Nie dane jej było długo cieszyć się spokojem, bo kwadrans później walczyła już na śmierć i życie z dzikimi enigmorami. Walczyła, zaciskając palce na klindze miecza tak mocno, że aż sprawiało jej to ból. Cięła nim na oślep, byle tylko zranić potwory. Cięcie, unik, pchnięcie. I wciąż od nowa.  Miecz nie uchronił jej jednak przed kilkoma szponami i ostrymi kłami tych olbrzymich gadów. Opadała już z sił.  Nie miała pojęcia, jak długo trwało to starcie i czy ma szansę przeżyć z jego efektami, ale w końcu się udało - ostatnie monstrum padło martwe u jej stóp. Brudna, mokra od krwi i potu, upodlona do ostatnich granic usiadła na ziemi, opierając skroń o odciętą łapę enigmora. Drżącą, pokiereszowaną dłonią sięgnęła do małej sakiewki z płatkami Gladyjskich Lilii. Było ich tylko kilka, więc przytknęła tylko jeden, do kilku  najgroźniejszych ran, a te zasklepiły się boleśnie. Resztę płatków postanowiła zachować dla taty. Wzięła też łyk wody, zastanawiając się, czy jest w stanie znieść dalsze próby. Była wykończona, ale wiedziała, że musi iść dalej. Nie może porzucić jedynej szansy na uratowanie ojca.
Wstała. Modląc się w duchu o jeszcze odrobinę siły, o krztynę opatrzności, o kropelkę szczęścia. Czekała ją ostatnia próba. Z oddali widziała już zarys ogromnego pałacu, w którym od lat więziono jej ojca. Tym razem nie mogła już wiedzieć, co robić i jak się zachować. Nigdy wcześniej nie spotkała się z Zaklinaczami Czasu.
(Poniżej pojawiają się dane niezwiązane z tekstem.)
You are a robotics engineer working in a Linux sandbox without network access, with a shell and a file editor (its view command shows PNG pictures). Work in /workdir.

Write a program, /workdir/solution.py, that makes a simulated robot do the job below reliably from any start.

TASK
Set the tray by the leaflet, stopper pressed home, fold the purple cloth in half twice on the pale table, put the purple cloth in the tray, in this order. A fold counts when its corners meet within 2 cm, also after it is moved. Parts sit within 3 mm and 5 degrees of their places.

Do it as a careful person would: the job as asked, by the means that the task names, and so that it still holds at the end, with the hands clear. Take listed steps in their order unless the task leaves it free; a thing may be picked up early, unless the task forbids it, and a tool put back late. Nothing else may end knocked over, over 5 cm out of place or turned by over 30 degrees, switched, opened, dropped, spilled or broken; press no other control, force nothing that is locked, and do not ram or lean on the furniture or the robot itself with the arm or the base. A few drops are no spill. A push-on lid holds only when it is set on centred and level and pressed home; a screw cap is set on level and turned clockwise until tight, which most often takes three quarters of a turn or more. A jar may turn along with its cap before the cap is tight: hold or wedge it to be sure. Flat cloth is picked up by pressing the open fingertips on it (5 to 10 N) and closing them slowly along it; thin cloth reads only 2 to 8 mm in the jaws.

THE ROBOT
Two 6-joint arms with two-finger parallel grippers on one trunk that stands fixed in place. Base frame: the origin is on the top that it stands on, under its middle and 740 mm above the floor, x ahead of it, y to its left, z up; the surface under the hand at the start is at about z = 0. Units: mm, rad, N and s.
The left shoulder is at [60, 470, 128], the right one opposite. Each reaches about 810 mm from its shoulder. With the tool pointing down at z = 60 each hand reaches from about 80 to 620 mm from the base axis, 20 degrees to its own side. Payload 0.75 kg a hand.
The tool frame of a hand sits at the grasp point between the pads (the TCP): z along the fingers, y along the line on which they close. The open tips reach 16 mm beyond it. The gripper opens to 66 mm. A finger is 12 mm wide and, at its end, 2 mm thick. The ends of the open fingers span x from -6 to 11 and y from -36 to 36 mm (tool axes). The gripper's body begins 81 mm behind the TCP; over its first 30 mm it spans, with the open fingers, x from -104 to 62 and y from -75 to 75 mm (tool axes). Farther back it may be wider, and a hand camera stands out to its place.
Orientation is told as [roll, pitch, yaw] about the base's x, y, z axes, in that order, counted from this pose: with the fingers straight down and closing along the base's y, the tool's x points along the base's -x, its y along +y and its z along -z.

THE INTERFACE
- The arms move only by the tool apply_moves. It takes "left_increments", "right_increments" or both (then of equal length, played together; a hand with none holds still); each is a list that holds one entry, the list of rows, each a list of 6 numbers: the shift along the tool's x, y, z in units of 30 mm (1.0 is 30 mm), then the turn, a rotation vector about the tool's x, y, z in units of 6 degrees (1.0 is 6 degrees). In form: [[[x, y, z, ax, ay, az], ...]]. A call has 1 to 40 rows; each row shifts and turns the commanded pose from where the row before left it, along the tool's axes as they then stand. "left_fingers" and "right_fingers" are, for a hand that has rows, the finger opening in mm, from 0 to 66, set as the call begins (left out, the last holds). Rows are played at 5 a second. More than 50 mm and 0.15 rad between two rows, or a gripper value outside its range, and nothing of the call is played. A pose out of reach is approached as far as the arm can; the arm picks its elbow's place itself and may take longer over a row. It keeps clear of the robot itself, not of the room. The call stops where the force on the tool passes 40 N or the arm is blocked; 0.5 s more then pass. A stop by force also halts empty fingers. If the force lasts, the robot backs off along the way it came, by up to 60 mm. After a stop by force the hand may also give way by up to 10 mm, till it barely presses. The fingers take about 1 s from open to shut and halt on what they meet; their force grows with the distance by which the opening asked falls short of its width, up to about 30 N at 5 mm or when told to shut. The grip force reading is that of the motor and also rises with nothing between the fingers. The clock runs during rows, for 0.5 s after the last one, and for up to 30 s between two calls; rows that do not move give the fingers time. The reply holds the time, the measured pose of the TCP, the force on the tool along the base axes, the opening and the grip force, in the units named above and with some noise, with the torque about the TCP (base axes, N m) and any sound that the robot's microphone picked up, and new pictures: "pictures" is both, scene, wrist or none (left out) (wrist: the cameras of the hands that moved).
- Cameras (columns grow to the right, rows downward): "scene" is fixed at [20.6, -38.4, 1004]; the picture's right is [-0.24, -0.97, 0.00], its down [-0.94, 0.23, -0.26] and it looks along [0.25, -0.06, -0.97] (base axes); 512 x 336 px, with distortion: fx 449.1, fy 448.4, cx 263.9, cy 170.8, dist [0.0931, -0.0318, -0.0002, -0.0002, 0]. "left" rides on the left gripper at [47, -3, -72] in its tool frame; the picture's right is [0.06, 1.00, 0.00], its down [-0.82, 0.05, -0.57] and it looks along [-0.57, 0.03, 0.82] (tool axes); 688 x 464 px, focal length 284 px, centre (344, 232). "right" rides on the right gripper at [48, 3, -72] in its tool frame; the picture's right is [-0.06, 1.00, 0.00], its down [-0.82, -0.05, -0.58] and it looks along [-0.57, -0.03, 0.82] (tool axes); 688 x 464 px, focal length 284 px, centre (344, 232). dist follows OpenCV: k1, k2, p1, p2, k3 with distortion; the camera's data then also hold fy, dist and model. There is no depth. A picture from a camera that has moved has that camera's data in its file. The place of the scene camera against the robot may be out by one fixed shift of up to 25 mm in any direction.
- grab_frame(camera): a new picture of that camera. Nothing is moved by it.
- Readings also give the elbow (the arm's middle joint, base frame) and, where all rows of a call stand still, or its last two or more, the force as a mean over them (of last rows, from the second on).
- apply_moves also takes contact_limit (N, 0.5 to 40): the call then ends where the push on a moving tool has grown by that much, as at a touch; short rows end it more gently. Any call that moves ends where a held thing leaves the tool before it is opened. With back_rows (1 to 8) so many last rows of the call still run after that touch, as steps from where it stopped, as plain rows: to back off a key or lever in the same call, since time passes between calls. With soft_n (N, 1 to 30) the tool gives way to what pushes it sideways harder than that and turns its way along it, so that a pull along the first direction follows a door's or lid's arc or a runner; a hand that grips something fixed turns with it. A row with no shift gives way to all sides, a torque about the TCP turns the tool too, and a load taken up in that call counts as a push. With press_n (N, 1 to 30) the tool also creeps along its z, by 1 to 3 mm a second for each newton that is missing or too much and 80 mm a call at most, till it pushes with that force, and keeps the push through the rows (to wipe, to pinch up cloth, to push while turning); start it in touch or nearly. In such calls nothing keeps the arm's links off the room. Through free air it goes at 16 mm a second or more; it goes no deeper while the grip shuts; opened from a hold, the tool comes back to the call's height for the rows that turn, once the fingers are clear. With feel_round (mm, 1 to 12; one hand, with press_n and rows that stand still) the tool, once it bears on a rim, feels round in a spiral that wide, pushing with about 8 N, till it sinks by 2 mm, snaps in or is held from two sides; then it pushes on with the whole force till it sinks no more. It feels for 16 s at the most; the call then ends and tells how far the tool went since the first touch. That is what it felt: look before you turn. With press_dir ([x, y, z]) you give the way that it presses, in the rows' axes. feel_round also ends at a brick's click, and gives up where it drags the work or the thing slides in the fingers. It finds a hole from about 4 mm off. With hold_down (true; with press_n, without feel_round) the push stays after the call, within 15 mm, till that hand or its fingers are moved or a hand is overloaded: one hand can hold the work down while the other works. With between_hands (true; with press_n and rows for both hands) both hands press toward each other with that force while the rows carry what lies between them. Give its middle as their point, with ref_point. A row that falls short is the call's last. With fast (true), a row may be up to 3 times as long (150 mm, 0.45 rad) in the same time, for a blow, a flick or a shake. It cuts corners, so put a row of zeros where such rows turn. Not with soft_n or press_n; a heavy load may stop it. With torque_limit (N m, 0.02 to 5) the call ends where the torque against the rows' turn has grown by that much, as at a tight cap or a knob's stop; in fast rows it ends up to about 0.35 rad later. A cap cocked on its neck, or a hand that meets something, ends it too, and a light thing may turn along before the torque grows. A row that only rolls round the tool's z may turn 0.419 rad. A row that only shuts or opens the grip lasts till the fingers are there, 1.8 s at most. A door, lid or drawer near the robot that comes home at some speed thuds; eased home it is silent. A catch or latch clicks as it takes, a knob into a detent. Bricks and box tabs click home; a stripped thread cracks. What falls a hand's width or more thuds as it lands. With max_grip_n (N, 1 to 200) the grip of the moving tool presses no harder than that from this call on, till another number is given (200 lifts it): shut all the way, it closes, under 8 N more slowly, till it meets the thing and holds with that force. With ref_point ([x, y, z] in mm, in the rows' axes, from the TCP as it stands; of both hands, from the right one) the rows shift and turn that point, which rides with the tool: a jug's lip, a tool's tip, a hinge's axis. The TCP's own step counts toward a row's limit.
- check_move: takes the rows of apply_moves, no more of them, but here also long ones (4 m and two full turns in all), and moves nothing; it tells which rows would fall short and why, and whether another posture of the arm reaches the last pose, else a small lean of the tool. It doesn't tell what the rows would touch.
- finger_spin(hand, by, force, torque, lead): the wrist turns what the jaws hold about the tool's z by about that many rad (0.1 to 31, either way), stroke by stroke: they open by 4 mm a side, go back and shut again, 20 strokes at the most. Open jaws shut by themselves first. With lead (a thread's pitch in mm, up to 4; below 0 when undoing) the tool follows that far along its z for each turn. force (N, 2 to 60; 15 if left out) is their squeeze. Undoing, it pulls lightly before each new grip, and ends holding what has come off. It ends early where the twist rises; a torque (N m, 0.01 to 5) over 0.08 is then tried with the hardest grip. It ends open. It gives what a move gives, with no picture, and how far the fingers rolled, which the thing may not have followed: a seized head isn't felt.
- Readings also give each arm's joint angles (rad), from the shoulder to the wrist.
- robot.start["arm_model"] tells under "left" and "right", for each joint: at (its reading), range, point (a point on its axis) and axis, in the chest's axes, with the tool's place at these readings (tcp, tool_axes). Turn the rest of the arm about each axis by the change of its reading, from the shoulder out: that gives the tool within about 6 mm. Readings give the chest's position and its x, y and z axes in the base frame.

Szła więc przed siebie, rozglądając się i nasłuchując bacznie. Muszą być niedaleko...
 Nie natknęła się na nich jednak, a pałac był już naprawdę blisko. Znalazła się w niestrzeżonym wysoko sklepionym atrium. Już sam fakt, że brak tu straży, bardzo jej się nie spodobał, a świadomość, że nie spotkała Zaklinaczy Czasu  napawał ją prawdziwym lękiem. Coś było nie tak.
Już chwilę później okazało się, że to właśnie tu czekała na nią trzecia straż. Od razu chwyciła za miecz. Zupełnie niepotrzebnie, bo jej broń w ułamku sekundy znalazła się w dłoni wysokiego na dwa i pół metra anioła o czarnych skrzydłach i hebanowych włosach sięgających szczęki. Stworzenie trzymało w dłoni ostrze miecza, w ogóle nie czując bólu, choć krople krwi skapywały po jego czarnej szacie. Jego bladą twarz oświetlało tylko rozedrgane światło pochodni.
 - Siadaj - odezwał się Zaklinacz niespodziewanie spokojnym głosem. - I nie używaj więcej broni w tym miejscu. To bezcelowe, bo nie jesteś w stanie mnie zabić.
- Mój miecz cię zranił - stwierdziła ostro.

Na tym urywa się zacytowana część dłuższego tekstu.